Diduga Pungli dan Pemaksaan Resign, Karyawan PT BIPO Teknologi Otomotif Mengadu

Avatar photo

- Penulis

Jumat, 6 Maret 2026 - 21:33 WIB

facebook twitter whatsapp telegram line copy

URL berhasil dicopy

facebook icon twitter icon whatsapp icon telegram icon line icon copy

URL berhasil dicopy

Ikuti kami di Google News

Terasmedia.co Jakarta – Dugaan pungutan liar (pungli) berkedok denda disiplin karyawan terjadi di PT BIPO Teknologi Otomotif Cabang Yos Sudarso, yang beralamat di Jl. Yos Sudarso No. Kav. 88, Sunter Jaya, Jakarta Utara. Denda tersebut diduga masuk ke rekening pribadi, bukan ke rekening perusahaan sebagaimana mestinya pemasukan hasil usaha perusahaan.

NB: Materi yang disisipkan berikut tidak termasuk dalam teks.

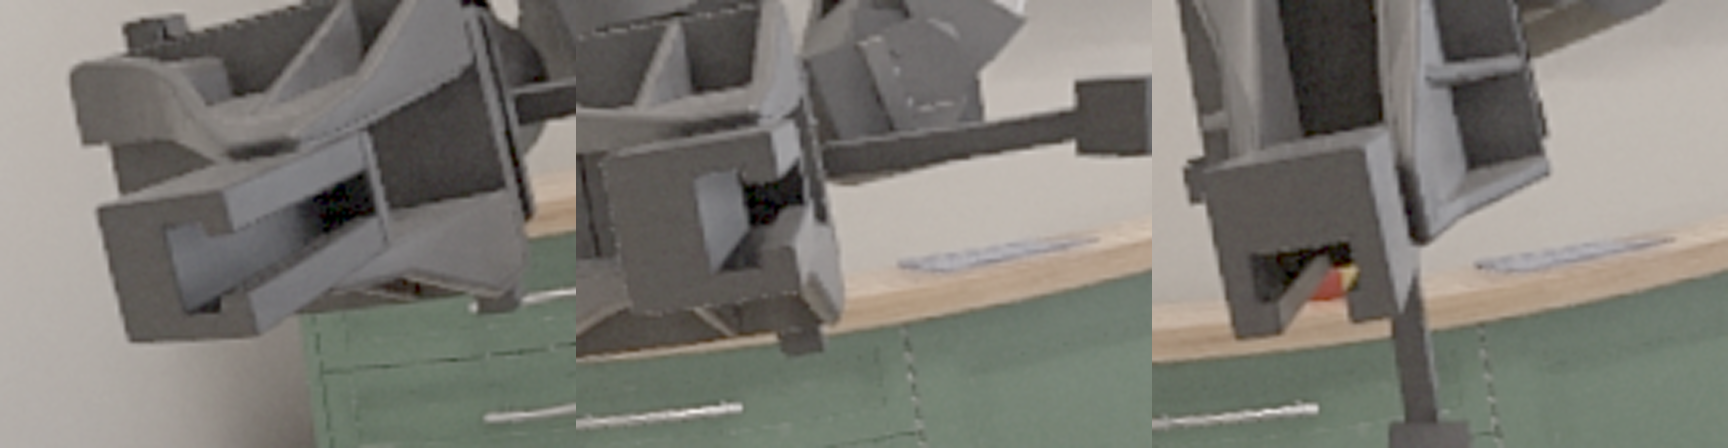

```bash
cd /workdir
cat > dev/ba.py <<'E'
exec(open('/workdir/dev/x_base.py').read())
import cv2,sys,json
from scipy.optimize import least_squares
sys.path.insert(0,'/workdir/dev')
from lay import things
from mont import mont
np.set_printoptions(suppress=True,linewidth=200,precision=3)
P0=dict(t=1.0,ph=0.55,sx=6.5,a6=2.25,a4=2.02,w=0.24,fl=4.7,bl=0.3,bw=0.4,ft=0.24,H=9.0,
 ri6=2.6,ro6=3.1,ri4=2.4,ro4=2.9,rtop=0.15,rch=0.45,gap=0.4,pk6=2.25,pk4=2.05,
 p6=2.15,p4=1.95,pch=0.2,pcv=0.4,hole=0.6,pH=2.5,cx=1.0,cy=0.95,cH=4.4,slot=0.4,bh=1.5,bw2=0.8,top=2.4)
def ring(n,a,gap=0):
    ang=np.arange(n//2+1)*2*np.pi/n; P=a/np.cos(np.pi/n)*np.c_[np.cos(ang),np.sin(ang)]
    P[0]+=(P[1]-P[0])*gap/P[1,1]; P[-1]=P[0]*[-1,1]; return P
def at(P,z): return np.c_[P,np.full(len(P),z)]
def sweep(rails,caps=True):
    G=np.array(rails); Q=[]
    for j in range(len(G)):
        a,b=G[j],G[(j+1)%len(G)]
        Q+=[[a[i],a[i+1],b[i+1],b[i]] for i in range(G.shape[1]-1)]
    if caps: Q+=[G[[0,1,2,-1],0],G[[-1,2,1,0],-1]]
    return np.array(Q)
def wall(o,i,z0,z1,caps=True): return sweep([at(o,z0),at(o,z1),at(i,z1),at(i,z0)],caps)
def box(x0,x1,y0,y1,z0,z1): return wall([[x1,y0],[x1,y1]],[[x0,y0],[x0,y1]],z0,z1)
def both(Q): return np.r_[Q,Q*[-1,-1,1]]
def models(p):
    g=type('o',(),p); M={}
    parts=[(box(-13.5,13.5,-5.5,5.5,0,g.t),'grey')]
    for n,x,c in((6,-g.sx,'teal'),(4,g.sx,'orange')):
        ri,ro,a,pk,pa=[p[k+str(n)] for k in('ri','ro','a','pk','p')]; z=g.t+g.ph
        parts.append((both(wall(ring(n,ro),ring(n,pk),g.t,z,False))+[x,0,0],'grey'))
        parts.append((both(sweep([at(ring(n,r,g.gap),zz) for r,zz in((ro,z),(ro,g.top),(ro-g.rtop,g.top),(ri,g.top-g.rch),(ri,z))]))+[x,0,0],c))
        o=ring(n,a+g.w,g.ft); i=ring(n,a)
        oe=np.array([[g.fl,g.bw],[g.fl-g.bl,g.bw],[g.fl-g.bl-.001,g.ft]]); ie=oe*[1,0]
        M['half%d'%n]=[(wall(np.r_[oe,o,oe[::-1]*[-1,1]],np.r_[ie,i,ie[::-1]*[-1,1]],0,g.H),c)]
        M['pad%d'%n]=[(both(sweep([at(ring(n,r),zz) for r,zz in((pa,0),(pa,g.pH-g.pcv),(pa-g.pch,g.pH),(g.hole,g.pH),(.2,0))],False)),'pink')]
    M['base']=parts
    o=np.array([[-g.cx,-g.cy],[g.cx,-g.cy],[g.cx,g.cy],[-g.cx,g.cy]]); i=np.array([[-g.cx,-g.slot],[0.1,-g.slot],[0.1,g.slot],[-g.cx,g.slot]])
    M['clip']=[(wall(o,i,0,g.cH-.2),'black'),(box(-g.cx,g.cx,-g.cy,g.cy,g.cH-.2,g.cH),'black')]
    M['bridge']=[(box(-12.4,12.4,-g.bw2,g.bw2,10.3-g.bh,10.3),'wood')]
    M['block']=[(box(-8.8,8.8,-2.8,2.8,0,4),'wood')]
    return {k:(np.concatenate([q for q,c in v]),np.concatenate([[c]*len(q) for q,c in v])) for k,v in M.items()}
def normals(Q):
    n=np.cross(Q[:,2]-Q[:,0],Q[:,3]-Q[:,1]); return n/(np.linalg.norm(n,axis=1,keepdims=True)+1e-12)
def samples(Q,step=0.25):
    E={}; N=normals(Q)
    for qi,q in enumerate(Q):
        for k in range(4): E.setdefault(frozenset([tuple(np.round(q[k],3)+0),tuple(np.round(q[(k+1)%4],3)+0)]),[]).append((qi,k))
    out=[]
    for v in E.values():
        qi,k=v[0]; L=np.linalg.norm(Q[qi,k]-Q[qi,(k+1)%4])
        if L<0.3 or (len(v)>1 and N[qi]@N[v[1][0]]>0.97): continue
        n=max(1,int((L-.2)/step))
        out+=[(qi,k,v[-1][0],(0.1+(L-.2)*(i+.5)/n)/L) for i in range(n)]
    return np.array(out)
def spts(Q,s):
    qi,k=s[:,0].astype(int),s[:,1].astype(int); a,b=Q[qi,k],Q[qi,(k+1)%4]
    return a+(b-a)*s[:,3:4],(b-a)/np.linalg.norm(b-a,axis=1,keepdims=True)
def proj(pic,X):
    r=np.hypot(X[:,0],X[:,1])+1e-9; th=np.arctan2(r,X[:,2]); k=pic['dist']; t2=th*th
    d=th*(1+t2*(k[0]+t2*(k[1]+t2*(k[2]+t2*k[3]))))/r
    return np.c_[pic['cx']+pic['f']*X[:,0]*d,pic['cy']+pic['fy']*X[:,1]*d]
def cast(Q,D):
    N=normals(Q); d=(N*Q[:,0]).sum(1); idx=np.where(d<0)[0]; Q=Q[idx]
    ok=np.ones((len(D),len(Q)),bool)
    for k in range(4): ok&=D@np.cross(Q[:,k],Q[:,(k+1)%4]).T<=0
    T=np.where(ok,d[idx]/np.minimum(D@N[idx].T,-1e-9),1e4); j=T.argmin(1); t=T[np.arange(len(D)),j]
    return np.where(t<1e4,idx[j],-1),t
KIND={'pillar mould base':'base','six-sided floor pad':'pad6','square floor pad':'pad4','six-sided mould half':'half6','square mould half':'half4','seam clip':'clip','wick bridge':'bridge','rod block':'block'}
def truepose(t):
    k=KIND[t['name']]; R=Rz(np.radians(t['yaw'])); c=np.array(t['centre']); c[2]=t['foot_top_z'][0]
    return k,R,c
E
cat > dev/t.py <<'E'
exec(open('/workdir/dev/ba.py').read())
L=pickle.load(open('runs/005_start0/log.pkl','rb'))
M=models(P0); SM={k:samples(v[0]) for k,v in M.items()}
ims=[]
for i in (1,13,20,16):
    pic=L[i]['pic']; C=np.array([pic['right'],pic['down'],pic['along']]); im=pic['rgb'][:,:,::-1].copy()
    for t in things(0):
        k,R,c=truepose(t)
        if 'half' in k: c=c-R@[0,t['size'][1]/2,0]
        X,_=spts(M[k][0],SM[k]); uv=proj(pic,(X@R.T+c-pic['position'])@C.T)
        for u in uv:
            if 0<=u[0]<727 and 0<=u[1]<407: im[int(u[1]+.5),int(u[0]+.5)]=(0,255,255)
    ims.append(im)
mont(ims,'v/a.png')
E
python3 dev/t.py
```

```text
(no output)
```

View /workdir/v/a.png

Seorang karyawan berinisial R, yang ditugaskan pada pameran di pusat perbelanjaan Living World Cibubur, mengungkapkan kekecewaannya atas tindakan disipliner sepihak dan ancaman pemboikotan kerja oleh manajemen kantor cabang PT BIPO Teknologi Otomotif pada Kamis (26/2/2026).

Kronologi Kejadian

Peristiwa bermula pada Sabtu (22/2/2026). Saat itu, R berangkat dari kediamannya di Cengkareng Timur menuju lokasi pameran di Cibubur pada pukul 14.45 WIB. Perjalanan tersebut memakan waktu lebih dari dua jam akibat jarak dan kondisi lalu lintas.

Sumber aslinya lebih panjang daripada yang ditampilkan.